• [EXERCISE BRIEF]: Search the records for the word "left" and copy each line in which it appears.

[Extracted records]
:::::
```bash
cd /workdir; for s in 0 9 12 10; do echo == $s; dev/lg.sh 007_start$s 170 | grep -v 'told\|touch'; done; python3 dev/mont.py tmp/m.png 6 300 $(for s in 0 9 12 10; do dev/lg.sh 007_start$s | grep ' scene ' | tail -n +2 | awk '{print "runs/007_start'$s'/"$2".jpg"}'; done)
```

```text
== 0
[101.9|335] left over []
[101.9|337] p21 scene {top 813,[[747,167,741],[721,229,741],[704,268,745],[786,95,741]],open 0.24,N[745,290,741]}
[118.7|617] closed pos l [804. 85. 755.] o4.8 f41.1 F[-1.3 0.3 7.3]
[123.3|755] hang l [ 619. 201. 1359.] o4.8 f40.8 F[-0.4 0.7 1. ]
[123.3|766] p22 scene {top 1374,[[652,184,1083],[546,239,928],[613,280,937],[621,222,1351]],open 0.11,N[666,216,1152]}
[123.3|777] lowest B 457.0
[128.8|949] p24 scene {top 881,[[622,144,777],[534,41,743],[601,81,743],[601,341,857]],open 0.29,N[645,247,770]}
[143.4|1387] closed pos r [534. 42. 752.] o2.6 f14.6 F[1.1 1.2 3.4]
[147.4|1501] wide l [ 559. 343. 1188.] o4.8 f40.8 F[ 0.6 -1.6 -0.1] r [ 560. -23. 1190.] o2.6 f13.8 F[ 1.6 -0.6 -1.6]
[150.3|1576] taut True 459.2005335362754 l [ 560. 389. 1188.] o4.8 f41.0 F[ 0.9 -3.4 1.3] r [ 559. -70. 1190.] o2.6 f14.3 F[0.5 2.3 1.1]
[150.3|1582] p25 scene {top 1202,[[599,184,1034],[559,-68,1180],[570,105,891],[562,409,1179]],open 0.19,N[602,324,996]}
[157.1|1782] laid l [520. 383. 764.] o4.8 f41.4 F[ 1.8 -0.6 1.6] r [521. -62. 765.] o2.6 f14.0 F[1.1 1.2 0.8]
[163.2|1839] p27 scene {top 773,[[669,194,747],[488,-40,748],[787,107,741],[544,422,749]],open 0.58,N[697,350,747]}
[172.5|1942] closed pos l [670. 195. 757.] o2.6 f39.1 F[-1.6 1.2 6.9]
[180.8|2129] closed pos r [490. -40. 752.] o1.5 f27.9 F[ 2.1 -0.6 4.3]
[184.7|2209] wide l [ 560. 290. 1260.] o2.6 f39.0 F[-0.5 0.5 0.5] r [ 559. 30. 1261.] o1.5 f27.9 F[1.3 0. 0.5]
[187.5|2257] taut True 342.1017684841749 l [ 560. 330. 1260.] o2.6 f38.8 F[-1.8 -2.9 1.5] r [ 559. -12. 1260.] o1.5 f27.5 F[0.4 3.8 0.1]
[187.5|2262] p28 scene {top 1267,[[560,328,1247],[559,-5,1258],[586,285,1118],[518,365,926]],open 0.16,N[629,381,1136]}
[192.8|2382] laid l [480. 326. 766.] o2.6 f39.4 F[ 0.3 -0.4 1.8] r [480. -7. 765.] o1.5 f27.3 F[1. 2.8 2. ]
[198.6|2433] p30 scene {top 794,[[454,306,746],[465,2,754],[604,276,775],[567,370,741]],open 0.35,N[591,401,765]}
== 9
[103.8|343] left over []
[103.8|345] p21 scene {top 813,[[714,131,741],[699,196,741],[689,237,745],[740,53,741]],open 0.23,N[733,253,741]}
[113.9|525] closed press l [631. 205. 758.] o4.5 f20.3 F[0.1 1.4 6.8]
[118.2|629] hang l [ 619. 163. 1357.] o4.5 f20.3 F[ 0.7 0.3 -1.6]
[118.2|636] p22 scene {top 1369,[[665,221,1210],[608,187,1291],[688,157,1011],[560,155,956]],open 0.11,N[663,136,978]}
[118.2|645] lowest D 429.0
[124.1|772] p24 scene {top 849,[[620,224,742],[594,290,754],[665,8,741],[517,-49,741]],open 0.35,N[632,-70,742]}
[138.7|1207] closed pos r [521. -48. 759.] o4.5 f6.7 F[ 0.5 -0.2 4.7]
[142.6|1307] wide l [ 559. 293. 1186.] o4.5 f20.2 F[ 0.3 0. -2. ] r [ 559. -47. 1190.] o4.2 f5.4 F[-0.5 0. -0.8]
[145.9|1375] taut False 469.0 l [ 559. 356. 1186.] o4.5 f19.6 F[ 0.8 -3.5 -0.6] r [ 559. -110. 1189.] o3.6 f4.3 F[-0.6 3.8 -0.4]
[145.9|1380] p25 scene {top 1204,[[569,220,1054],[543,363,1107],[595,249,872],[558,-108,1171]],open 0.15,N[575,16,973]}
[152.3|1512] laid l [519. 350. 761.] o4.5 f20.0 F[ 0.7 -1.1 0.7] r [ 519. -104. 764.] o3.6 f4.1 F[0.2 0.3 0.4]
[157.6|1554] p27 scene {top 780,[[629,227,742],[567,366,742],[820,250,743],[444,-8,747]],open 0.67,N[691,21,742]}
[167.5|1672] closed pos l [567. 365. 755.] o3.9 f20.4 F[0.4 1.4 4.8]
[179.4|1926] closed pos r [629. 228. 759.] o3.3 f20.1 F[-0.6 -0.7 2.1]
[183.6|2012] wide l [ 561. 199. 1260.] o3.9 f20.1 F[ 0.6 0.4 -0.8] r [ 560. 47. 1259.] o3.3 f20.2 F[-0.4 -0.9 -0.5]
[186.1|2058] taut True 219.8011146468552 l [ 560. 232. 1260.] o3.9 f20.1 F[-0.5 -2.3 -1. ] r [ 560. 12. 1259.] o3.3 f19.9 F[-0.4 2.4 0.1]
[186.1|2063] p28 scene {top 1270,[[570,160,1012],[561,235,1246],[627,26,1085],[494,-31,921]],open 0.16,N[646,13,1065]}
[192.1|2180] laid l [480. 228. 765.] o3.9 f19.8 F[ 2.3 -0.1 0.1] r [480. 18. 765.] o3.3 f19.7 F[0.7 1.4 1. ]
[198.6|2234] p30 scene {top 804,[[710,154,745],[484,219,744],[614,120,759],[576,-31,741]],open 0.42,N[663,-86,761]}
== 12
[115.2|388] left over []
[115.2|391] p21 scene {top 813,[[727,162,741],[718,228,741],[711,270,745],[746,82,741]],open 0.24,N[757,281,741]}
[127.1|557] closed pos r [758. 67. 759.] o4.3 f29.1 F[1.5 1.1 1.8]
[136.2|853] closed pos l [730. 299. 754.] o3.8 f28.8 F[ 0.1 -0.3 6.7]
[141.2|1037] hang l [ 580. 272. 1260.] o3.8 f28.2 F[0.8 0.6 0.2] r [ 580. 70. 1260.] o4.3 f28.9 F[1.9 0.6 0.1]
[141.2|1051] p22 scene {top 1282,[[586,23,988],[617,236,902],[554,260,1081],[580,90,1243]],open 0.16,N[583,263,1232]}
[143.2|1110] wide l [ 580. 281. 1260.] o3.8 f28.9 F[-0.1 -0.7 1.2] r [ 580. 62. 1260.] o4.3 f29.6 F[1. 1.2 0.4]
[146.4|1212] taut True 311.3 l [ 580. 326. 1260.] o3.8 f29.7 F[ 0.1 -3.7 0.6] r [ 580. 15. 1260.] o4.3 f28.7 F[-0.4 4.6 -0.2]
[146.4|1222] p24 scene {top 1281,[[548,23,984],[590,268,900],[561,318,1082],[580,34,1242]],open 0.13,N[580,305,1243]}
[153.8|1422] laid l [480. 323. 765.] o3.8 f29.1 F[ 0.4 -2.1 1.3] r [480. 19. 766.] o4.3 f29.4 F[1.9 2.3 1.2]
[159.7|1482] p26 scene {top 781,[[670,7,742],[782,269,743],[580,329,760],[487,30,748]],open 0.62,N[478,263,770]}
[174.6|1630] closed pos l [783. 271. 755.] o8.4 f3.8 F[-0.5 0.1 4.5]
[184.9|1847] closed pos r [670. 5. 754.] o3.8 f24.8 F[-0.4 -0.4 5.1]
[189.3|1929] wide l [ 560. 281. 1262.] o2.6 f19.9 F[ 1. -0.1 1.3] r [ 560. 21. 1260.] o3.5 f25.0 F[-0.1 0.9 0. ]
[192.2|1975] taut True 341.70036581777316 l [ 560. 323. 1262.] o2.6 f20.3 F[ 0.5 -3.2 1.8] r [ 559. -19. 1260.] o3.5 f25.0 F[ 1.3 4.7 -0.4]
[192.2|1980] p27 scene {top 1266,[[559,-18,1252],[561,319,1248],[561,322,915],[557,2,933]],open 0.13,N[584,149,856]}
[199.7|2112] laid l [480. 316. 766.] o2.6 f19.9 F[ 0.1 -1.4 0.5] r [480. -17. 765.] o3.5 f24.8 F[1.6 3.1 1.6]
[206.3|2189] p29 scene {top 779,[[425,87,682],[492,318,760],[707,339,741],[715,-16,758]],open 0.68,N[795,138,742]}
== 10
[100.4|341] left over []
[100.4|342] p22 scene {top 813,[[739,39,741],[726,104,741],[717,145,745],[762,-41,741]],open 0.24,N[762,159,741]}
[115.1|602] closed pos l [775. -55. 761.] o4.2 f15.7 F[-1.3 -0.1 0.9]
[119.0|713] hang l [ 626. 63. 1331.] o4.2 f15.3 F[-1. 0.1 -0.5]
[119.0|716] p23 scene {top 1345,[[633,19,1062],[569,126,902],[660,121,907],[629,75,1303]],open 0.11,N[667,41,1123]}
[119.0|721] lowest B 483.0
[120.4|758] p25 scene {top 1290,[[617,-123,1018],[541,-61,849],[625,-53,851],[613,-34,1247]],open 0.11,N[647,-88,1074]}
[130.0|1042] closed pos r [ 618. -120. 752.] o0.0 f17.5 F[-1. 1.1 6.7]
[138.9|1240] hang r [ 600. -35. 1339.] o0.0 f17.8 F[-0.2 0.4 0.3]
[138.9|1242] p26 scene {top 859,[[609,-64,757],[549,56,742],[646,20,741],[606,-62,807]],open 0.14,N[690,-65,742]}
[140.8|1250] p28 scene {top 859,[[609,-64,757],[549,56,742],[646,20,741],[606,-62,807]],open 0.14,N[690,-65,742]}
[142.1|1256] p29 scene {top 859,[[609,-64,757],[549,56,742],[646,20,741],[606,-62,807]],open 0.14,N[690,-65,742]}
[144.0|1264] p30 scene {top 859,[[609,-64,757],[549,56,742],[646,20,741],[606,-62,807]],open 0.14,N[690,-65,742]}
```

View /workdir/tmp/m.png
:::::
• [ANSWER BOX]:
[101.9|335] left over []
[103.8|343] left over []
[115.2|388] left over []
[100.4|341] left over []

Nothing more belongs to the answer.